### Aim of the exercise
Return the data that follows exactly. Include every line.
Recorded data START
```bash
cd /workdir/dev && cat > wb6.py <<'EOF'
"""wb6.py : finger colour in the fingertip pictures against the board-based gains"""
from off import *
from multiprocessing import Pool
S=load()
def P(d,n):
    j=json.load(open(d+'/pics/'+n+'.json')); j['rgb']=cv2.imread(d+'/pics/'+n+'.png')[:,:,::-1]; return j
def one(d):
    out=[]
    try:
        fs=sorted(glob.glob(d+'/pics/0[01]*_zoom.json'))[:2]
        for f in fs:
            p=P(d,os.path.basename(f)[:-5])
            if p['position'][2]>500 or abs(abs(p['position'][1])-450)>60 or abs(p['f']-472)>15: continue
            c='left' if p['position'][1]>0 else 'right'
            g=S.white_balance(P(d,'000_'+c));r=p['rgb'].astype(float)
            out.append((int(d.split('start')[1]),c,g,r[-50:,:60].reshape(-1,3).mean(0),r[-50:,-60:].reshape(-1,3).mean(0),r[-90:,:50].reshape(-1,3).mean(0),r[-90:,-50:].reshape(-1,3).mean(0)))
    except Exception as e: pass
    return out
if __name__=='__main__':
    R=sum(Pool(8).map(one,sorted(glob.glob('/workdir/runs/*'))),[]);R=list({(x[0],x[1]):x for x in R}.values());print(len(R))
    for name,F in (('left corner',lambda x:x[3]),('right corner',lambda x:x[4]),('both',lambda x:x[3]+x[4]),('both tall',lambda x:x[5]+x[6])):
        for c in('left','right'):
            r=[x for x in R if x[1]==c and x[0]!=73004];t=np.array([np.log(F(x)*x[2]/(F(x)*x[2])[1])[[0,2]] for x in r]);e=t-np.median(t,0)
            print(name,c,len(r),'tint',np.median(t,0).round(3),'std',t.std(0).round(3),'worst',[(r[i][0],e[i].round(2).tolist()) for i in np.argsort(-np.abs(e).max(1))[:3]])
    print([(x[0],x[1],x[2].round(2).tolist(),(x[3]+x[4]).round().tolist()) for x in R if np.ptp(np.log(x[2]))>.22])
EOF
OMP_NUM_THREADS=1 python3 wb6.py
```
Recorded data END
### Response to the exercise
```bash
cd /workdir/dev && cat > wb6.py <<'EOF'
"""wb6.py : finger colour in the fingertip pictures against the board-based gains"""
from off import *
from multiprocessing import Pool
S=load()
def P(d,n):
    j=json.load(open(d+'/pics/'+n+'.json')); j['rgb']=cv2.imread(d+'/pics/'+n+'.png')[:,:,::-1]; return j
def one(d):
    out=[]
    try:
        fs=sorted(glob.glob(d+'/pics/0[01]*_zoom.json'))[:2]
        for f in fs:
            p=P(d,os.path.basename(f)[:-5])
            if p['position'][2]>500 or abs(abs(p['position'][1])-450)>60 or abs(p['f']-472)>15: continue
            c='left' if p['position'][1]>0 else 'right'
            g=S.white_balance(P(d,'000_'+c));r=p['rgb'].astype(float)
            out.append((int(d.split('start')[1]),c,g,r[-50:,:60].reshape(-1,3).mean(0),r[-50:,-60:].reshape(-1,3).mean(0),r[-90:,:50].reshape(-1,3).mean(0),r[-90:,-50:].reshape(-1,3).mean(0)))
    except Exception as e: pass
    return out
if __name__=='__main__':
    R=sum(Pool(8).map(one,sorted(glob.glob('/workdir/runs/*'))),[]);R=list({(x[0],x[1]):x for x in R}.values());print(len(R))
    for name,F in (('left corner',lambda x:x[3]),('right corner',lambda x:x[4]),('both',lambda x:x[3]+x[4]),('both tall',lambda x:x[5]+x[6])):
        for c in('left','right'):
            r=[x for x in R if x[1]==c and x[0]!=73004];t=np.array([np.log(F(x)*x[2]/(F(x)*x[2])[1])[[0,2]] for x in r]);e=t-np.median(t,0)
            print(name,c,len(r),'tint',np.median(t,0).round(3),'std',t.std(0).round(3),'worst',[(r[i][0],e[i].round(2).tolist()) for i in np.argsort(-np.abs(e).max(1))[:3]])
    print([(x[0],x[1],x[2].round(2).tolist(),(x[3]+x[4]).round().tolist()) for x in R if np.ptp(np.log(x[2]))>.22])
EOF
OMP_NUM_THREADS=1 python3 wb6.py
```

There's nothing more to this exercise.